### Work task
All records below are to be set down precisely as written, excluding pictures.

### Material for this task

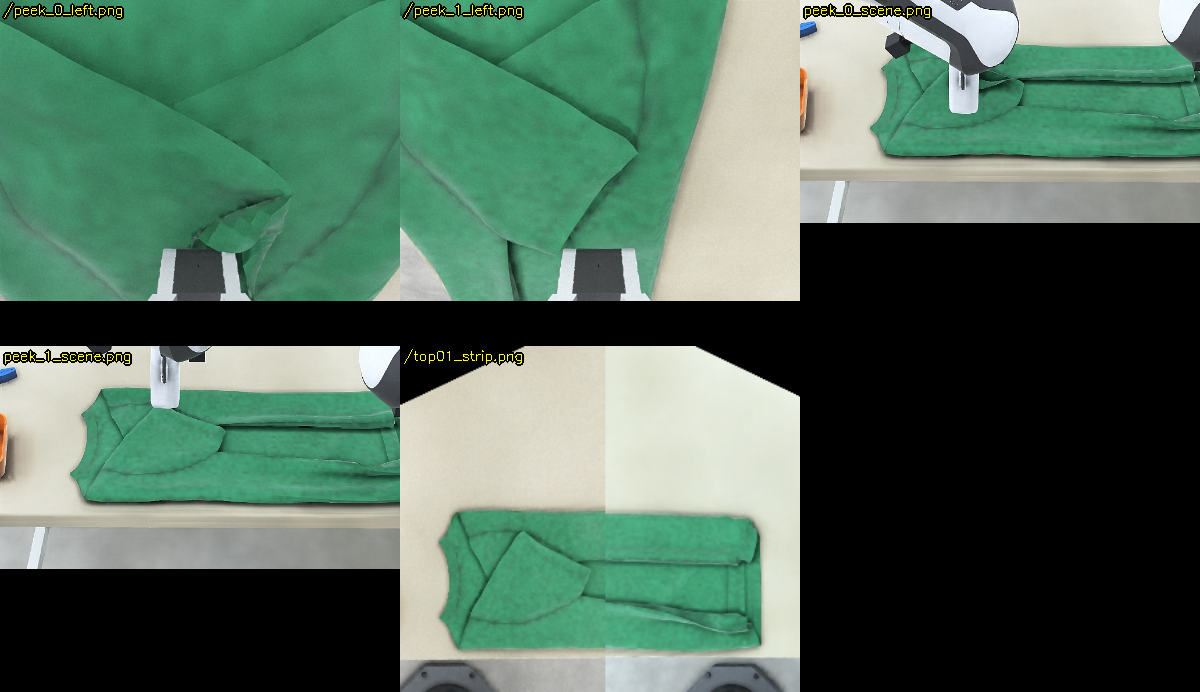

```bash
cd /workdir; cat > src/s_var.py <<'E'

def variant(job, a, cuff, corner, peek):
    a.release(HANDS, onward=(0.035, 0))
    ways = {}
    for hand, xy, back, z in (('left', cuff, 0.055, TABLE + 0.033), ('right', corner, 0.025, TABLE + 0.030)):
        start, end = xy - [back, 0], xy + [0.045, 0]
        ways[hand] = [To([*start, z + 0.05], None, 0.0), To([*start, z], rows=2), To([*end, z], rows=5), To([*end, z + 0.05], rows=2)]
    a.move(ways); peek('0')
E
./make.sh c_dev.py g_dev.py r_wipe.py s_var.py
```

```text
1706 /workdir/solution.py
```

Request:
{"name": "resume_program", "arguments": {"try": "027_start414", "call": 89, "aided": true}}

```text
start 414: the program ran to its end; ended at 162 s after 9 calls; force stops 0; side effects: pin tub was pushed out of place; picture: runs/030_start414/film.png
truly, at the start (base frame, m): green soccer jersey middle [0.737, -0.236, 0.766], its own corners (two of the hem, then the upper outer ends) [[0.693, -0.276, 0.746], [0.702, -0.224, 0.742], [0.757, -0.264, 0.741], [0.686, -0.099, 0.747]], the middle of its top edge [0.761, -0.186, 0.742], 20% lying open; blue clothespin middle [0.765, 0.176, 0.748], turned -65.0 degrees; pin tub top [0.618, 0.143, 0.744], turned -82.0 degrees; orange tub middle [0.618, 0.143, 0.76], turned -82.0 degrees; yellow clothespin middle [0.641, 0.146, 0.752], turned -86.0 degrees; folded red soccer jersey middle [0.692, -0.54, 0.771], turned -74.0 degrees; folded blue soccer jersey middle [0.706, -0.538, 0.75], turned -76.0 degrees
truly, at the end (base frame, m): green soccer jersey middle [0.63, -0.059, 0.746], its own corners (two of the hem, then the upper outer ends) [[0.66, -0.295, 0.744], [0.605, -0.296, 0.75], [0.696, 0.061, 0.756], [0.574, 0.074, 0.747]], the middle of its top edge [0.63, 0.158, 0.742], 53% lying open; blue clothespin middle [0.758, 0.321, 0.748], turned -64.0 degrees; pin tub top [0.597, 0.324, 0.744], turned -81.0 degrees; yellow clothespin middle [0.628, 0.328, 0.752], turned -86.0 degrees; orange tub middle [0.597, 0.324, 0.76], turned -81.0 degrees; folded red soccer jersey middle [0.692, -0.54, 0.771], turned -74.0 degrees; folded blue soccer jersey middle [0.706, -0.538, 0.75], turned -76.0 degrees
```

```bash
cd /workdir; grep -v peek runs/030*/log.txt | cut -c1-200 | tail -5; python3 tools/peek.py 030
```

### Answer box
```bash
cd /workdir; cat > src/s_var.py <<'E'

def variant(job, a, cuff, corner, peek):
    a.release(HANDS, onward=(0.035, 0))
    ways = {}
    for hand, xy, back, z in (('left', cuff, 0.055, TABLE + 0.033), ('right', corner, 0.025, TABLE + 0.030)):
        start, end = xy - [back, 0], xy + [0.045, 0]
        ways[hand] = [To([*start, z + 0.05], None, 0.0), To([*start, z], rows=2), To([*end, z], rows=5), To([*end, z + 0.05], rows=2)]
    a.move(ways); peek('0')
E
./make.sh c_dev.py g_dev.py r_wipe.py s_var.py
```

```text
1706 /workdir/solution.py
```

Request:
{"name": "resume_program", "arguments": {"try": "027_start414", "call": 89, "aided": true}}

```text
start 414: the program ran to its end; ended at 162 s after 9 calls; force stops 0; side effects: pin tub was pushed out of place; picture: runs/030_start414/film.png
truly, at the start (base frame, m): green soccer jersey middle [0.737, -0.236, 0.766], its own corners (two of the hem, then the upper outer ends) [[0.693, -0.276, 0.746], [0.702, -0.224, 0.742], [0.757, -0.264, 0.741], [0.686, -0.099, 0.747]], the middle of its top edge [0.761, -0.186, 0.742], 20% lying open; blue clothespin middle [0.765, 0.176, 0.748], turned -65.0 degrees; pin tub top [0.618, 0.143, 0.744], turned -82.0 degrees; orange tub middle [0.618, 0.143, 0.76], turned -82.0 degrees; yellow clothespin middle [0.641, 0.146, 0.752], turned -86.0 degrees; folded red soccer jersey middle [0.692, -0.54, 0.771], turned -74.0 degrees; folded blue soccer jersey middle [0.706, -0.538, 0.75], turned -76.0 degrees
truly, at the end (base frame, m): green soccer jersey middle [0.63, -0.059, 0.746], its own corners (two of the hem, then the upper outer ends) [[0.66, -0.295, 0.744], [0.605, -0.296, 0.75], [0.696, 0.061, 0.756], [0.574, 0.074, 0.747]], the middle of its top edge [0.63, 0.158, 0.742], 53% lying open; blue clothespin middle [0.758, 0.321, 0.748], turned -64.0 degrees; pin tub top [0.597, 0.324, 0.744], turned -81.0 degrees; yellow clothespin middle [0.628, 0.328, 0.752], turned -86.0 degrees; orange tub middle [0.597, 0.324, 0.76], turned -81.0 degrees; folded red soccer jersey middle [0.692, -0.54, 0.771], turned -74.0 degrees; folded blue soccer jersey middle [0.706, -0.538, 0.75], turned -76.0 degrees
```

```bash
cd /workdir; grep -v peek runs/030*/log.txt | cut -c1-200 | tail -5; python3 tools/peek.py 030
```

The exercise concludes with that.